Article from Jean-Marc Vittori editorial writer for “Les Echos”
All-electric cars – vehicles of the future? Yes, if we ignore the limitations on battery production and the supply and transmission of clean electricity. Of course, progress is possible… if you are prepared to invest a lot of time and money.
The car of tomorrow will be electric. That’s now a certainty. Or rather, a consensus. But is it just an illusion? Let’s start from the beginning. The car, symbol of the industrial revolution of the twentieth century, has one defect: it pollutes. It has unwillingly become the symbol of pollution, with a formidable magnifying effect – the billion or so cars in use today emit less carbon dioxide than agriculture or coal-fired power stations. Under pressure from voters, governments are imposing increasingly lower emission ceilings. This trend has been accentuated by “Dieselgate” and the COP 21 summit in Paris. Both France and the United Kingdom have announced their intention to ban sales of internal combustion-powered cars by 2040. Paris will ban all old diesel cars from next year. However, the world’s largest market, China, is going one step further. It has made emission standards a tool for industrial regeneration. Lagging behind its competitors on the petrol engine, from 2019 manufacturers will be obliged to produce a quota of electric cars which will increase as progress is made on battery performance.

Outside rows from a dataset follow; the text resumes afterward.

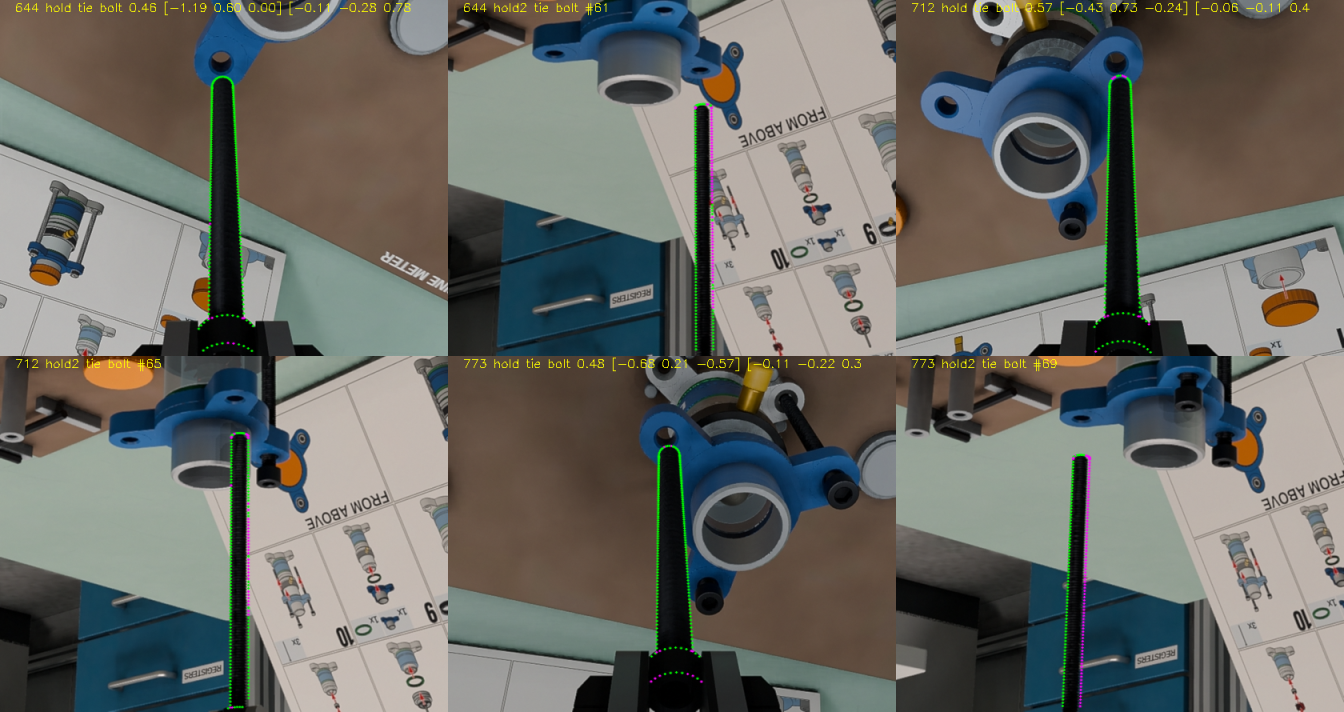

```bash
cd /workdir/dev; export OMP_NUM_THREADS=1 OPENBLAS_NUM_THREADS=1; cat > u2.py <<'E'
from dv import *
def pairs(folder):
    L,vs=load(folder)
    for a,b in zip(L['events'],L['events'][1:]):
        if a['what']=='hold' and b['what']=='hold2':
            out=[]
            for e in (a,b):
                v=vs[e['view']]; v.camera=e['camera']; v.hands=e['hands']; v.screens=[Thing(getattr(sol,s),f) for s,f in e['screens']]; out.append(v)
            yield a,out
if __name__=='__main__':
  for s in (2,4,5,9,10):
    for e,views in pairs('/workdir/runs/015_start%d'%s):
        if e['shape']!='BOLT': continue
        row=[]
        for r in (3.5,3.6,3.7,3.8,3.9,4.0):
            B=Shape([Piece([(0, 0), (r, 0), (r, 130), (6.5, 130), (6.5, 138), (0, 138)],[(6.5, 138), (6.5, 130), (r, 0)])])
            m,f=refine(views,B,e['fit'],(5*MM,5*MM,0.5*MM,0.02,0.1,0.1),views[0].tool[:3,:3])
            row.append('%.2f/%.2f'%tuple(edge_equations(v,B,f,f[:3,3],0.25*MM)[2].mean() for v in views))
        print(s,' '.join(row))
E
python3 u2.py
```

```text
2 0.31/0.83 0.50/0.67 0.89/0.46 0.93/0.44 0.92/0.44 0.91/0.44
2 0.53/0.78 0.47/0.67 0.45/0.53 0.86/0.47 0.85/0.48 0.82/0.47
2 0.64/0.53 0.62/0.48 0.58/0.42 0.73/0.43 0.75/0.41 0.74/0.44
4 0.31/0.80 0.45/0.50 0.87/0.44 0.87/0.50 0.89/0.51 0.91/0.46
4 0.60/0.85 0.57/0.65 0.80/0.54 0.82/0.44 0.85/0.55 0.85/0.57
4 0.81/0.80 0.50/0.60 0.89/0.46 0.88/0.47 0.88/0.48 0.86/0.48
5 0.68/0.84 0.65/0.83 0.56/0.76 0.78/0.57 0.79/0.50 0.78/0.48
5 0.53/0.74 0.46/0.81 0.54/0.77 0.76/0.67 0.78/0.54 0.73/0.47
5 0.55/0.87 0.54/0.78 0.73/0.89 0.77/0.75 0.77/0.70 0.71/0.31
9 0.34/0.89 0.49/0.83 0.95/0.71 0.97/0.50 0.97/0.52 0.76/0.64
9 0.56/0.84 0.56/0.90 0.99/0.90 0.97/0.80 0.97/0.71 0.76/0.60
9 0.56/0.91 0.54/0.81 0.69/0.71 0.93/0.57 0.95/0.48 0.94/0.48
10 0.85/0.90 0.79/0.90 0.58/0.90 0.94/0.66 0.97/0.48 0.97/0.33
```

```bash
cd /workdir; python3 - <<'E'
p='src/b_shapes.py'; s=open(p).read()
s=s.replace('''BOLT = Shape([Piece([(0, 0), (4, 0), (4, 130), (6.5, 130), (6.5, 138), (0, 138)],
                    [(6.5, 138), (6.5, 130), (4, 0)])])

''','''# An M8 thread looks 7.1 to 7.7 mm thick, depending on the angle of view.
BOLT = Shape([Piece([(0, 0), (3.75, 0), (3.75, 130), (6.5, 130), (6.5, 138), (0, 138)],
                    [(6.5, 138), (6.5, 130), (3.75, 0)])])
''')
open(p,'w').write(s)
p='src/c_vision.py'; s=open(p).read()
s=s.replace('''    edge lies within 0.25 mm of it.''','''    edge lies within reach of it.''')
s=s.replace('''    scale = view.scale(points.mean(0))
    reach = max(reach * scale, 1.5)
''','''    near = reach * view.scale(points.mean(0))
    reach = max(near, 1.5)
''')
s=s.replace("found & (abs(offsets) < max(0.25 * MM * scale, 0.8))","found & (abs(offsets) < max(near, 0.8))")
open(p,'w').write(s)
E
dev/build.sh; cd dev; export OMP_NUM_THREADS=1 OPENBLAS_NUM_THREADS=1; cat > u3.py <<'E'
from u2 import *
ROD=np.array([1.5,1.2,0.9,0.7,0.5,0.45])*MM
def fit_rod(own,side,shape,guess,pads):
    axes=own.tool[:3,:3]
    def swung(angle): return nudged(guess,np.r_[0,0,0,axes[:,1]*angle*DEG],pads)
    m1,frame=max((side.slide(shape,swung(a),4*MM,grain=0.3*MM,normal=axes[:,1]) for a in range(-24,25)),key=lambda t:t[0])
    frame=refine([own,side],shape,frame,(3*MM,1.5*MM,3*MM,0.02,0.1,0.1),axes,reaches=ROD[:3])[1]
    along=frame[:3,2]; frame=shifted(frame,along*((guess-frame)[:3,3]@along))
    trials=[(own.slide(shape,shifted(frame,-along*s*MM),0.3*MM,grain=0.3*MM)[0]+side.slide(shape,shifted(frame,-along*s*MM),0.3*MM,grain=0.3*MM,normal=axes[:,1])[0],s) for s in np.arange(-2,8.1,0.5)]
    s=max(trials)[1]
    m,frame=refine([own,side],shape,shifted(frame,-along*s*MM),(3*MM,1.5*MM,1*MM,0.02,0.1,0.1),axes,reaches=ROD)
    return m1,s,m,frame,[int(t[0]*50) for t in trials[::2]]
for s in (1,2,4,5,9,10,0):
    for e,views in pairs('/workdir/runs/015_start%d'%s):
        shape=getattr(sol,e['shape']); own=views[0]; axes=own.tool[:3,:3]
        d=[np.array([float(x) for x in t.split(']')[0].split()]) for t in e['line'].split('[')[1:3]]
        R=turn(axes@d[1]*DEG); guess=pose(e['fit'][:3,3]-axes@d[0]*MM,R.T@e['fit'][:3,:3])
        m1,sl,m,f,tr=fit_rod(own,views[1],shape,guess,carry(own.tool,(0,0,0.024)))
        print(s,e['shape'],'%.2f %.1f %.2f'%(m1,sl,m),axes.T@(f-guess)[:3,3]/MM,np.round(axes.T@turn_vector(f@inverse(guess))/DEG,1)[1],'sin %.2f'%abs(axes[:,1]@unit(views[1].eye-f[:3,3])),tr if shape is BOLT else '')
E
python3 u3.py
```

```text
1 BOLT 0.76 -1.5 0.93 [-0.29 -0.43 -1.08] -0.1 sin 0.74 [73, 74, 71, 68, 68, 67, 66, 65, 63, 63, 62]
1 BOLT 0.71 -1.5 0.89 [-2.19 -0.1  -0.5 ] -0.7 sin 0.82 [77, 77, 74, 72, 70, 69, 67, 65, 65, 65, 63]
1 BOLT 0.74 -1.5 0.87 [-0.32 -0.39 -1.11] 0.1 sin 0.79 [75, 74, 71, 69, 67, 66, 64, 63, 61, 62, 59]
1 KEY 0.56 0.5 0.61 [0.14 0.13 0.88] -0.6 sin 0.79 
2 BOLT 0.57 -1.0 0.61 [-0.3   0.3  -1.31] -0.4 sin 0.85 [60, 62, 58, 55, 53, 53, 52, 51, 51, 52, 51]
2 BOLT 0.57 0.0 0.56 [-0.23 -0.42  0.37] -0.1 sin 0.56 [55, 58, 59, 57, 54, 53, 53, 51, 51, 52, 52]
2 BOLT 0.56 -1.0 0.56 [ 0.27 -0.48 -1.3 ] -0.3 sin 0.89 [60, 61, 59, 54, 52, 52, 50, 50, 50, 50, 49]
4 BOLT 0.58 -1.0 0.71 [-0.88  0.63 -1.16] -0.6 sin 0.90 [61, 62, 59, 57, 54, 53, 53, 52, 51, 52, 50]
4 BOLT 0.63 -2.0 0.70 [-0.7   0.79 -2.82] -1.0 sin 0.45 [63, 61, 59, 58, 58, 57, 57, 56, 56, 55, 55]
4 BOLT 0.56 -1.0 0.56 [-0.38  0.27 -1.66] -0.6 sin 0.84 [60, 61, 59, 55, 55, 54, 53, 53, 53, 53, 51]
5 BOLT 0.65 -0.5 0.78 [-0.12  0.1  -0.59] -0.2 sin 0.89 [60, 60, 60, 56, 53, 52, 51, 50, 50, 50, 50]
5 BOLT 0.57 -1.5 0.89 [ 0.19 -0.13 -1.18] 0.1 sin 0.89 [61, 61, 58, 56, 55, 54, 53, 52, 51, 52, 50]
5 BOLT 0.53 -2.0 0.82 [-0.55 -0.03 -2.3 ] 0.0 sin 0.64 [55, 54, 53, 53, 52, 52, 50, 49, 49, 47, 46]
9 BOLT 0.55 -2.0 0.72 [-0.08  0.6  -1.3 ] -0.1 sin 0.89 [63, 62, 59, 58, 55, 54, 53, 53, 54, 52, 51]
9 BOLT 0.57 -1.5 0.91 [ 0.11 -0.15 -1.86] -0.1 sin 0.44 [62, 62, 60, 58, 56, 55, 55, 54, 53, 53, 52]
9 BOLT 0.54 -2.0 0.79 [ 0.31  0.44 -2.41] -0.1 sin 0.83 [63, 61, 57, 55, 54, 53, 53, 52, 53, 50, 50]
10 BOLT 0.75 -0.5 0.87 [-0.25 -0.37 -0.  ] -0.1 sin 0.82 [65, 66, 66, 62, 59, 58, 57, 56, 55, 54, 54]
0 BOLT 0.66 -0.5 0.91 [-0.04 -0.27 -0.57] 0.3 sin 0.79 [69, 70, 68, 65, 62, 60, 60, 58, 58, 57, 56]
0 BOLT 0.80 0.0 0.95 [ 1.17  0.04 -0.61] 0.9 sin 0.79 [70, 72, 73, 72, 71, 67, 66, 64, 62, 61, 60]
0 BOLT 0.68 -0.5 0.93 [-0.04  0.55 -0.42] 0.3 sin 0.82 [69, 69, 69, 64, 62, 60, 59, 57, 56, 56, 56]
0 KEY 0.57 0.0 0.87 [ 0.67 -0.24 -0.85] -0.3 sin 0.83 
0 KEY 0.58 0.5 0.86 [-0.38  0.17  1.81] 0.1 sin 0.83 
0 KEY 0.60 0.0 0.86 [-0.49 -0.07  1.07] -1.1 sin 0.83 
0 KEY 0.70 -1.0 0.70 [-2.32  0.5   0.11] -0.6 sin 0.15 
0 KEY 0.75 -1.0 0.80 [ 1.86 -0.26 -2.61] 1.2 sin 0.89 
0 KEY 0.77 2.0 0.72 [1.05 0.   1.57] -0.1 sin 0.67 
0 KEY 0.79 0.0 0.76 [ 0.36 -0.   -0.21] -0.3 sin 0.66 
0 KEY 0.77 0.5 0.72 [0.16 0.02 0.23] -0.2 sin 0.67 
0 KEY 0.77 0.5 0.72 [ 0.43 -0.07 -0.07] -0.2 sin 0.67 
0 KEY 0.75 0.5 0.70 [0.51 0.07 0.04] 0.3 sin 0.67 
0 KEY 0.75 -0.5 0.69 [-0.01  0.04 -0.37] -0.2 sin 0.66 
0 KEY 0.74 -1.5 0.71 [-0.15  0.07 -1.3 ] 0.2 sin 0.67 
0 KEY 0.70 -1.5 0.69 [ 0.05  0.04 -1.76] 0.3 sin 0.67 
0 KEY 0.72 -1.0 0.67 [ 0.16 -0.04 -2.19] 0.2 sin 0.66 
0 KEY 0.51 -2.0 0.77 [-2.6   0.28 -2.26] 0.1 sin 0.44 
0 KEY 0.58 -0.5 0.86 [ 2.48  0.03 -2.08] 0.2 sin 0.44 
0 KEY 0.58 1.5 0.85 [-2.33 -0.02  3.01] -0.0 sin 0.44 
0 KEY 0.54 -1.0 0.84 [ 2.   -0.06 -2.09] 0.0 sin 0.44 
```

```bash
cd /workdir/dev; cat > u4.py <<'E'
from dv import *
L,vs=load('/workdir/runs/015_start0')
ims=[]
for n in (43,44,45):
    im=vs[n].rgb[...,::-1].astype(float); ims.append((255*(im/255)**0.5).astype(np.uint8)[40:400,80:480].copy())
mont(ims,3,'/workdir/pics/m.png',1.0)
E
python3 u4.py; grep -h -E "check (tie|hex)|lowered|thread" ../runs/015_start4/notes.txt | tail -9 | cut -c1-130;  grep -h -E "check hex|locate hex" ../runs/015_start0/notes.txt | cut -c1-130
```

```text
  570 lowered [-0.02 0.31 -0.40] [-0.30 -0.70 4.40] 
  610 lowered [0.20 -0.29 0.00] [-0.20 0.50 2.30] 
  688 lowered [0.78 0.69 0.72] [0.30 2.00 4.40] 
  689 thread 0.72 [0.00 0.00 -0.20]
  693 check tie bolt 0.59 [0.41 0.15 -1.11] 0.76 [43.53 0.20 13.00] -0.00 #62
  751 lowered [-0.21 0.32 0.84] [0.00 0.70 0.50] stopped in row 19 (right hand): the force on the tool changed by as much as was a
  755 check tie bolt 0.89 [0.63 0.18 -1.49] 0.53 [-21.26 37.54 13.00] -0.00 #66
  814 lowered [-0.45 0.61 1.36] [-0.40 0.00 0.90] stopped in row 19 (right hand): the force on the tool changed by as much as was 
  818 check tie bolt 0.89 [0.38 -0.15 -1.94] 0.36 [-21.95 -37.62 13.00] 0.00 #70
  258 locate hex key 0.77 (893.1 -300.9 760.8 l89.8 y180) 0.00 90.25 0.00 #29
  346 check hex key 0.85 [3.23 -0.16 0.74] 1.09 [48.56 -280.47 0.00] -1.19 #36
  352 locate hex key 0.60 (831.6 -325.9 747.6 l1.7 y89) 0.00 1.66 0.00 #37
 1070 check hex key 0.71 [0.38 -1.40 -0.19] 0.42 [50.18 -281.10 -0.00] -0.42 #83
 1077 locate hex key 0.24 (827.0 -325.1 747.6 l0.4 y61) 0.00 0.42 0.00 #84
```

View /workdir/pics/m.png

Having resisted for a long time, manufacturers are now changing their tune. “I‘ve changed my mind”, admitted the leader of a large European group. “I am now convinced that the future of the car is electric.” Renault entered the electric vehicle market ten years ago. Newcomer Tesla is shaking up the market. Volvo will stop producing models equipped with internal combustion engines in the next few months. BMW and Toyota are gaining ground. The star vehicles at the next shows will all be rechargeable. But despite this impressive convergence, the electric car will not gather speed along the road to progress. That’s because it will have to address a number of major issues first.
The first is the battery – today, electric cars are powered by energy stored in batteries. Metals play a key role in their manufacture. The price of lithium has tripled in three years, while that of cobalt has almost doubled in one year. Lithium, available in abundance, poses technical problems – for example, the resources are located in desert areas and their extraction consumes a lot of water. Two-thirds of the cobalt production comes from the very unstable Democratic Republic of Congo.
While the sector is equipped to meet current demand (1.2 million electric cars or plug-in hybrids were sold last year), it will require major investment to multiply the offer by ten, sixty or even eighty if we want to electrify the entire production.
When solar power wanes
Cobalt and lithium have two other annoying features. First, their resources are finite. The relatively accessible portion of it is enough to equip the world’s car fleet once or twice over, but no more. Second, their production consumes a lot of energy, as does their recycling. According to consultant Jean-Marc Jancovici, an electric car that will do 200,000 kilometres will have emitted 50 grams of CO2 per kilometre even before it is put on the road! To reduce CO2 emissions, the energy used to produce the battery must also be decarbonated. That’s not easy: the first large battery plant in Europe is planned for Poland, where coal is the primary source of power generation.
Which leads to the second issue – the production of electricity. Charging these batteries requires huge amounts of electricity. To give you an order of magnitude: to recharge 1% of the French fleet at night while their owners sleep will require almost the entire production of a nuclear unit. As this is the time of day when no solar power is generated and the wind has often abated, it will be necessary to build new power plants powered by nuclear… or even coal. With the Chinese energy mix, a Tesla emits more CO2 than a good old petrol car by using the well-to-wheel calculation (i.e. the gas emitted before the energy reaches the car).
The third issue is the transmission of this electricity. Charging stations are just the tip of the iceberg. A depot of 200 buses charging at night requires the same power as 50 five-storey buildings. If we do not want to install overhead lines to carry this electricity, we will have to dig trenches, or even install expensive superconducting power cables, as tested in New York.
However, there are solutions for all of these problems. Progress is possible in the extraction of lithium and cobalt, as we have seen in the case of shale oil. Researchers are working on other electrodes. Solar energy can be used to raise water levels in dams during the day and bring them down at night using turbines. Cars can be charged at the office, and buses by induction during a brief stop. Problems could even become solutions. With digital technology, it is becoming possible to manage power grids much more precisely (smart grids). The electricity in the batteries could be used by EDF to smooth out peak consumption.
But all of these solutions require a lot of time, money and investment. “The car will be self-driving before it becomes electric,” predicted the CEO of a leading automotive supplier. While we wait for the advent of the other electric car – the hydrogen powered car – the all-battery car will probably remain a niche vehicle, very far from the universal solution that it embodies today.
Key points to remember
Volvo will stop producing models equipped with internal combustion engines in the next few months. The star vehicles at the next shows will all be rechargeable.
Major investment is needed to multiply the offer by ten, sixty or even eighty if we want to electrify the entire production.
To recharge 1% of the French fleet at night will require almost the entire production of a nuclear unit. A depot of 200 buses charging at night requires the same power as 50 five-storey buildings.